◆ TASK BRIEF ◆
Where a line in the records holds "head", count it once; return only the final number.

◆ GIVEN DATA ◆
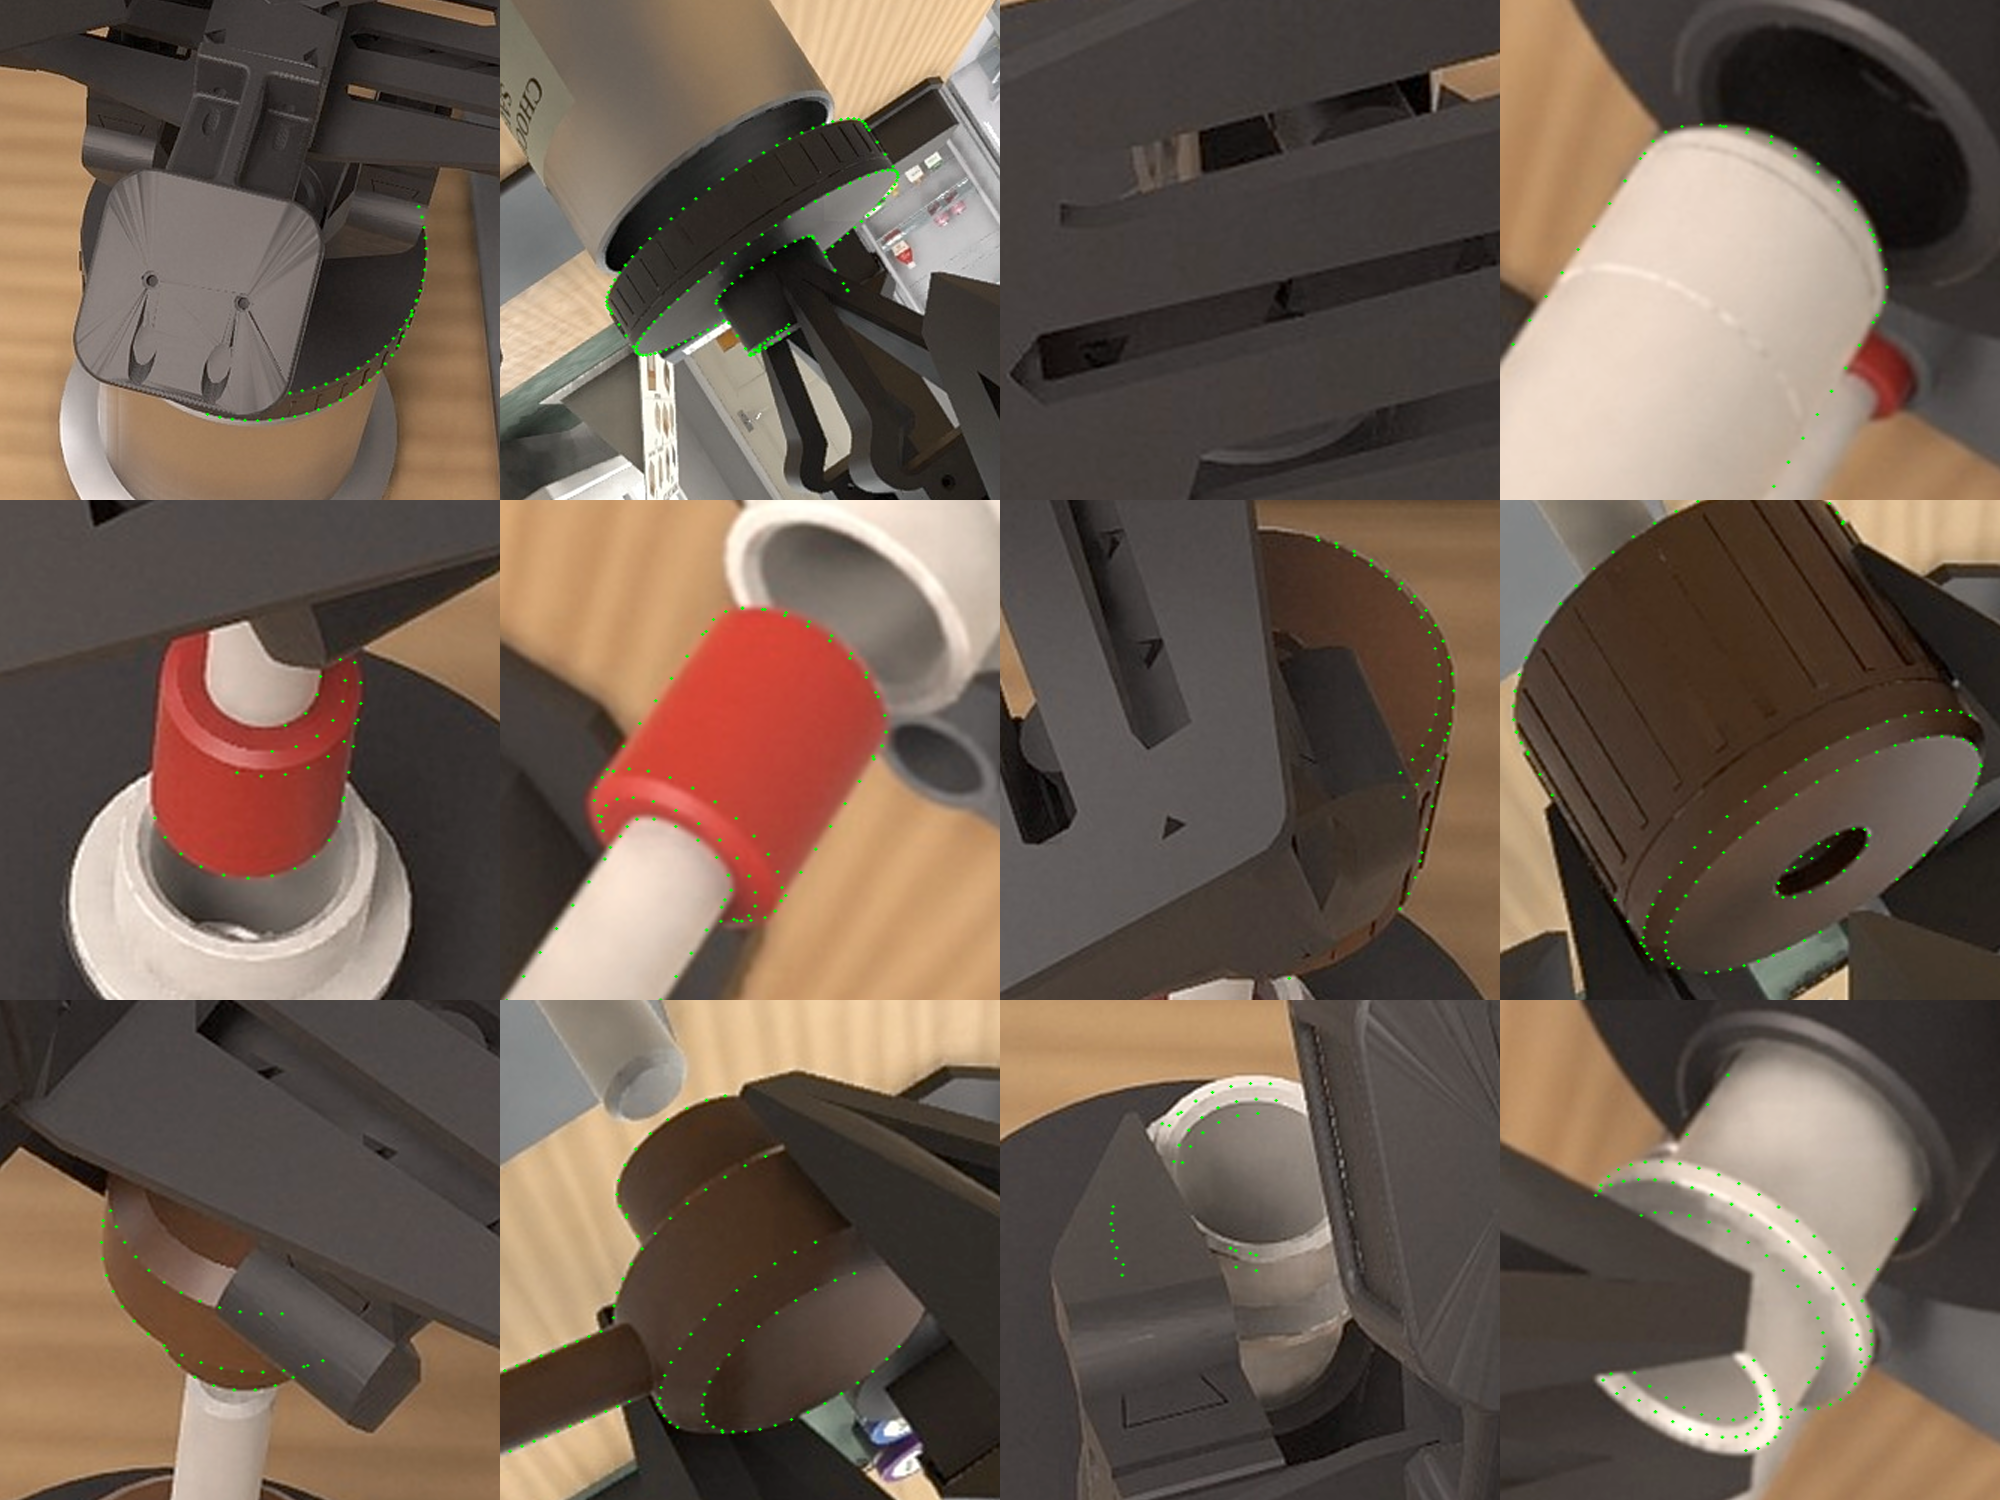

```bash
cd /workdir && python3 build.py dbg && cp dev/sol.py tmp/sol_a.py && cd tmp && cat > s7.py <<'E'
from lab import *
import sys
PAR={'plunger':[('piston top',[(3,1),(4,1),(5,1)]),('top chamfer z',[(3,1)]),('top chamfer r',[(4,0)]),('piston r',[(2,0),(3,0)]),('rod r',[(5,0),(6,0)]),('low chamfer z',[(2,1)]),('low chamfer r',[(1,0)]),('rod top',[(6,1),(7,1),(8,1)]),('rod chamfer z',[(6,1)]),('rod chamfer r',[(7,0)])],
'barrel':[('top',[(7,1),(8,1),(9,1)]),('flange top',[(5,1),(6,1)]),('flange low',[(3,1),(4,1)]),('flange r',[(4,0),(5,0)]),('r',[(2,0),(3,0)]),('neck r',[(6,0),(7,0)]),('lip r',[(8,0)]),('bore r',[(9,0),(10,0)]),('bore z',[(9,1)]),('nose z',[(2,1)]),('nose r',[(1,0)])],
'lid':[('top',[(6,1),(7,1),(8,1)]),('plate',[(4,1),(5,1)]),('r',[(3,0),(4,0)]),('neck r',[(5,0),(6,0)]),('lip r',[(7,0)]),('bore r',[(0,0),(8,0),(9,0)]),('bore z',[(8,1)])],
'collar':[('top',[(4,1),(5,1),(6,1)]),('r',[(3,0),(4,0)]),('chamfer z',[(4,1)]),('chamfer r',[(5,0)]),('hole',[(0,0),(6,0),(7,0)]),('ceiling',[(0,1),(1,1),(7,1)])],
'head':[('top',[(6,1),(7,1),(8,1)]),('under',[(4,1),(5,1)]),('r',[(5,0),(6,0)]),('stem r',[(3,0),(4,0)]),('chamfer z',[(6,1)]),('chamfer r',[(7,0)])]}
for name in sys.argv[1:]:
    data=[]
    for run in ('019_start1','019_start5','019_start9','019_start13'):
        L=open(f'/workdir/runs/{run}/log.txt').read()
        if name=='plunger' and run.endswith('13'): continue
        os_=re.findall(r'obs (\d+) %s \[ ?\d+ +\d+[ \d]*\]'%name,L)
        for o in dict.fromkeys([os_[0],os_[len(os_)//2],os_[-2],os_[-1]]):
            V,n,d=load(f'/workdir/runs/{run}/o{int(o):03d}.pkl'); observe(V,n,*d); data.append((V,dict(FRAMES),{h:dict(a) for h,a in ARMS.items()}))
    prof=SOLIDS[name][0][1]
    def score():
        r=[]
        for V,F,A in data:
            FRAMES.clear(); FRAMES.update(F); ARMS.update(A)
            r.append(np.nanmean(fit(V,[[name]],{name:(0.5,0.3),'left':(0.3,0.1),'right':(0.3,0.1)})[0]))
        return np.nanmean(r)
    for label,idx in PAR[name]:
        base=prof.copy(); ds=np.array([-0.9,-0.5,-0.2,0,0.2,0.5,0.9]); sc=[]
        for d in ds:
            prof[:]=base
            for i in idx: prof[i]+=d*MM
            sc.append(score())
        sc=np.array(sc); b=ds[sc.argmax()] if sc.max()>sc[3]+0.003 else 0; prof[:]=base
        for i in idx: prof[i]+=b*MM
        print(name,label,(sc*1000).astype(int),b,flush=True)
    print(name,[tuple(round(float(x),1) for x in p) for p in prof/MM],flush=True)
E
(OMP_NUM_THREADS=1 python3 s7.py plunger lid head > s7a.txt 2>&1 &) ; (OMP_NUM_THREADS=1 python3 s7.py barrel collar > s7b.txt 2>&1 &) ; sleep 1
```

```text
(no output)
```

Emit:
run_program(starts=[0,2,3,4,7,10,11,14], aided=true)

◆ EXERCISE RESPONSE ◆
2